Thomas Gottschalk ’64
Senior Vice President
and General Counsel,
General Motors Corporation

Introduction

At Earlham College, we teach law to expand our students’ vision as citizens as well as to enhance their career choices. Today’s citizen, just as today’s lawyer, needs an understanding of law to function effectively in a world where law is a constant reality. So we teach law as a liberal art — important as an intellectual subject: a social, political and economic tool: and as preprofessional preparation for careers in the law.

Law as a Liberal Art

Earlham offers Legal Studies as a minor field of study rather than a major. Law schools tell us that there is no particular undergraduate major that best prepares students for law school. Earlham’s Legal Studies Program is therefore compatible with all majors, letting our students pursue a full liberal arts education. Of course, the program also prepares students for law school should some choose to pursue law as a career. A liberal arts college does not teach philosophy or music or biology primarily because they lead to particular careers, but because these fields are relevant to any serious effort to live a full and useful life. Law is a central liberal art in this sense, and that is how we seek to teach it.

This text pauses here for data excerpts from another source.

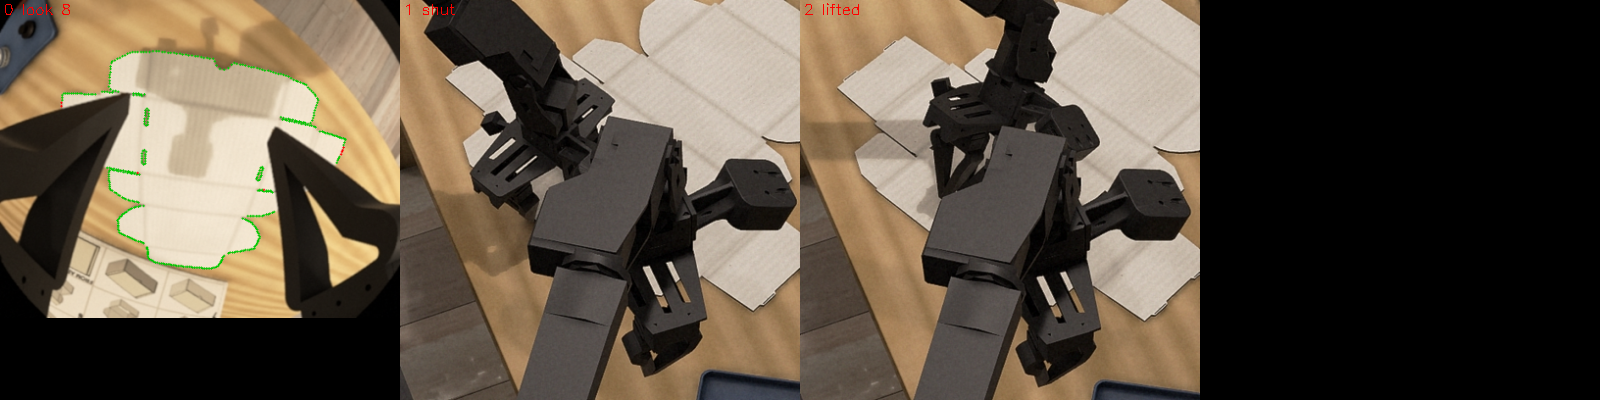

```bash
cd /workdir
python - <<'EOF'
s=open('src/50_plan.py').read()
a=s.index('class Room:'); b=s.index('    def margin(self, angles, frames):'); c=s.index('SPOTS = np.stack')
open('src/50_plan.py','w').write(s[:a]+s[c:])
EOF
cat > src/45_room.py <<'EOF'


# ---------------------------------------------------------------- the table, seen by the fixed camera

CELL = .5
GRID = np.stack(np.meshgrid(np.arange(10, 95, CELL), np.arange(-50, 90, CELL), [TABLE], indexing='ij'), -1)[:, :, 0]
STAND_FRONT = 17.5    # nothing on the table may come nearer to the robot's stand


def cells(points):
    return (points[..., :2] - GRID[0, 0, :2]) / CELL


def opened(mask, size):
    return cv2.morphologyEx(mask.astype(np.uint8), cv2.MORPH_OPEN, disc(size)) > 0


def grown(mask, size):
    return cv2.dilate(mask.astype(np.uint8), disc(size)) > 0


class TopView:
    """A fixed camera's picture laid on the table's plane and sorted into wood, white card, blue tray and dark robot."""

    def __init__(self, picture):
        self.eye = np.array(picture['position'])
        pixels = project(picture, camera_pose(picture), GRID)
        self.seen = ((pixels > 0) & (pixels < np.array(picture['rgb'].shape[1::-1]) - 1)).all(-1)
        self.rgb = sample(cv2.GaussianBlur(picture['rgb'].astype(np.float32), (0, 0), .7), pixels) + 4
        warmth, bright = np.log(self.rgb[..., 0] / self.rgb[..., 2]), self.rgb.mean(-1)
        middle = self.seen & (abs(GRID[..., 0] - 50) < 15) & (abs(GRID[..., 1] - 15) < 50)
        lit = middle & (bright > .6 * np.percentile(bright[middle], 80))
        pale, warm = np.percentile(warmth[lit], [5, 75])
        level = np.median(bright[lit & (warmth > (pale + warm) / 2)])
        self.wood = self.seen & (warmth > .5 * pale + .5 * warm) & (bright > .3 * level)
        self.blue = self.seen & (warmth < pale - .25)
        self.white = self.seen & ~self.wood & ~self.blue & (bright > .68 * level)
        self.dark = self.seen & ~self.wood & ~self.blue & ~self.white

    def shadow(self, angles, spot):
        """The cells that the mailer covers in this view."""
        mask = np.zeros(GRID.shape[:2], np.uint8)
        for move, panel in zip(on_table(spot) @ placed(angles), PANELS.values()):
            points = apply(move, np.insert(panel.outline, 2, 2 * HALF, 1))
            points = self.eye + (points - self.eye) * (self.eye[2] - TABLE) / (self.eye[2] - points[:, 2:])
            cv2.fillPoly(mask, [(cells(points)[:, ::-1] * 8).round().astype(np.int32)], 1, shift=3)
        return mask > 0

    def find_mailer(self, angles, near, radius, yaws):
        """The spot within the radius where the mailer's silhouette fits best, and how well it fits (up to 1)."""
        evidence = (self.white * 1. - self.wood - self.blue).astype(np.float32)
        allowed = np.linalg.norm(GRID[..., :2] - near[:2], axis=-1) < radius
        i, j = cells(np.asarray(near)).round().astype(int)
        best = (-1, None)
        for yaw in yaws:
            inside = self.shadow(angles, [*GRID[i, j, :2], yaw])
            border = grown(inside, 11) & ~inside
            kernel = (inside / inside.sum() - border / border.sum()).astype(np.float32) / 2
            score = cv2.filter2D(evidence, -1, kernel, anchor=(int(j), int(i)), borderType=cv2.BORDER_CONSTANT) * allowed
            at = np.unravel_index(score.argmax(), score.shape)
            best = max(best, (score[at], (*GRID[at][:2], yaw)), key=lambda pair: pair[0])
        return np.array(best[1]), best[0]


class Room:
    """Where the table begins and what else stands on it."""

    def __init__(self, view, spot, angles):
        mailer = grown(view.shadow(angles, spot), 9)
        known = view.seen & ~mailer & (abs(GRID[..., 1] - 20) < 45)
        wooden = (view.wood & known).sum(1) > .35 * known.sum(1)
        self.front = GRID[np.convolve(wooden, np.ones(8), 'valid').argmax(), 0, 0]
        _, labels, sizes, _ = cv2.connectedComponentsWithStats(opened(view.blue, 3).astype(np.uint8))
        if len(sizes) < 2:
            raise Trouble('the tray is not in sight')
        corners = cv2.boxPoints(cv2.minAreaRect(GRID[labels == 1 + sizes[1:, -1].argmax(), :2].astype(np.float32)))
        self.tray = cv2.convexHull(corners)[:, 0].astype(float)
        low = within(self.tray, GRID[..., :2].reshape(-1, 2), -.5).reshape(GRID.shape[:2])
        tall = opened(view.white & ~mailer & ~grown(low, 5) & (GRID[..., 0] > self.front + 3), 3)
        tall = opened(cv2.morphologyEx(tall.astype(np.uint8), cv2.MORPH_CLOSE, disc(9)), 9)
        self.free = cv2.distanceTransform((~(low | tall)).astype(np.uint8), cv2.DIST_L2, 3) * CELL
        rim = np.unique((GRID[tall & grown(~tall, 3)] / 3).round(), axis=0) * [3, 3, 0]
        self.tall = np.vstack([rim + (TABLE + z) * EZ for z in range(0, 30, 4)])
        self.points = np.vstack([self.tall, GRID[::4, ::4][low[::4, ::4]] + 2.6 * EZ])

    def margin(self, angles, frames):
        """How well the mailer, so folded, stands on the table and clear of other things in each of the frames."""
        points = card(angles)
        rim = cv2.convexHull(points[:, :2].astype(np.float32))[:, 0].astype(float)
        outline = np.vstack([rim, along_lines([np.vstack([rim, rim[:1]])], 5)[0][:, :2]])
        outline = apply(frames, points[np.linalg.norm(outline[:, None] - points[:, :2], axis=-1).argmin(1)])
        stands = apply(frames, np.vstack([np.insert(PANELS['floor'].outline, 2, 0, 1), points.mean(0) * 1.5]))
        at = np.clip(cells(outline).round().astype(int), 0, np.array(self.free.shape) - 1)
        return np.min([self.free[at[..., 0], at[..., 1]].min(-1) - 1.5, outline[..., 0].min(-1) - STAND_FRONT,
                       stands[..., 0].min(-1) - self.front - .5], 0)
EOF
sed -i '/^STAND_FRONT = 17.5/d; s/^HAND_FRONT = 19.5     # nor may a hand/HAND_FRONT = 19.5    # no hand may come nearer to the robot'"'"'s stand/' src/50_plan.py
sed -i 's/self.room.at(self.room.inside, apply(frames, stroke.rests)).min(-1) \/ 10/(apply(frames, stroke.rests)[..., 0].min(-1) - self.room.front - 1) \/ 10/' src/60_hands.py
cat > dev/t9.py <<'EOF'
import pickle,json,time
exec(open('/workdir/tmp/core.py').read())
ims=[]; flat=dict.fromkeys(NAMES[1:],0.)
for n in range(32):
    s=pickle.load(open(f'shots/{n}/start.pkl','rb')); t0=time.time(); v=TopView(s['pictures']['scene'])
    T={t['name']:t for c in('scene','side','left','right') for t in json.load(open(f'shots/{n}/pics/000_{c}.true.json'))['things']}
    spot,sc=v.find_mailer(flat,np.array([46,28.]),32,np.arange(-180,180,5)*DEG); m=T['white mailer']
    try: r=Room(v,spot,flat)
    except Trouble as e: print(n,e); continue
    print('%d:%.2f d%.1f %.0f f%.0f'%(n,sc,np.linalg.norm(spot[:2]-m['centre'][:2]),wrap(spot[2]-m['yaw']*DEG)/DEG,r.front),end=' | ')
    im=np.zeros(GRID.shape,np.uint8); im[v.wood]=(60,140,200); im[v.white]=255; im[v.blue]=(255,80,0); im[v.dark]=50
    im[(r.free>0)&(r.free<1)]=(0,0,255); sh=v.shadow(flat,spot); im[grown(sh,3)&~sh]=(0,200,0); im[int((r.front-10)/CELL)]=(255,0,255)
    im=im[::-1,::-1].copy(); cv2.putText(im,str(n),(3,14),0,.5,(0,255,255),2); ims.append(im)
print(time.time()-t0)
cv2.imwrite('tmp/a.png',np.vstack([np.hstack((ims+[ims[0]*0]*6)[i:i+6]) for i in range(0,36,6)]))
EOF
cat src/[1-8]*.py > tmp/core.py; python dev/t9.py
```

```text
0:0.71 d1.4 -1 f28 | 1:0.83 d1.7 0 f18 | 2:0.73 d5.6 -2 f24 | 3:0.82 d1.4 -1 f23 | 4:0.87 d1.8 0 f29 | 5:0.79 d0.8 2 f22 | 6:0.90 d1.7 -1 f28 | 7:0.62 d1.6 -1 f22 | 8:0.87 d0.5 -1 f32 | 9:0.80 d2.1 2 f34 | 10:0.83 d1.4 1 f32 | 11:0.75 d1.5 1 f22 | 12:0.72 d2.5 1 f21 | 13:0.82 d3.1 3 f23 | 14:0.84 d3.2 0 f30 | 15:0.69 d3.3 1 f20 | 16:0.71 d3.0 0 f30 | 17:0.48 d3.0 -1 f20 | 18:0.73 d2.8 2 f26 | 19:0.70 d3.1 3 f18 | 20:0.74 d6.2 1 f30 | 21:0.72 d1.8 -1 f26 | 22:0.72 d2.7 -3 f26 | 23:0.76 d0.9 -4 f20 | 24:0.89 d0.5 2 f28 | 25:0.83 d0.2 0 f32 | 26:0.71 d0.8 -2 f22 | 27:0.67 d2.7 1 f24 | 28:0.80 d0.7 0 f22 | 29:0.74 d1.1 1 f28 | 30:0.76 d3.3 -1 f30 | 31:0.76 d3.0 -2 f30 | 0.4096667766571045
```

For pre-law students Legal Studies provides an informed and realistic sense of what law is and how it functions in society. We study the history, politics and ethics of the law, and ask continually what the law ought to be. So our minor in Legal Studies helps to produce lawyers who are well-rounded, liberally educated, ethically sensitive and prepared for a changing world.

We would be sorry, however, if our program were chosen only by students planning to go to law school. For us, undergraduate legal education offers a special entree to moral and political education. To study law is to study rights and duties, ways of making change happen, structures and functions of government, “the rules of the game.” This knowledge should be widely shared in a democracy, not limited to a professional class of lawyers. We do not claim that law is relevant to every career, although in fact there is hardly a human activity not regulated or influenced by law. We do claim, however, that law affects all of us profoundly in our everyday and professional lives and, if we take responsibility for it, we can in turn affect the law profoundly. This is reason enough for all of us to learn something about law.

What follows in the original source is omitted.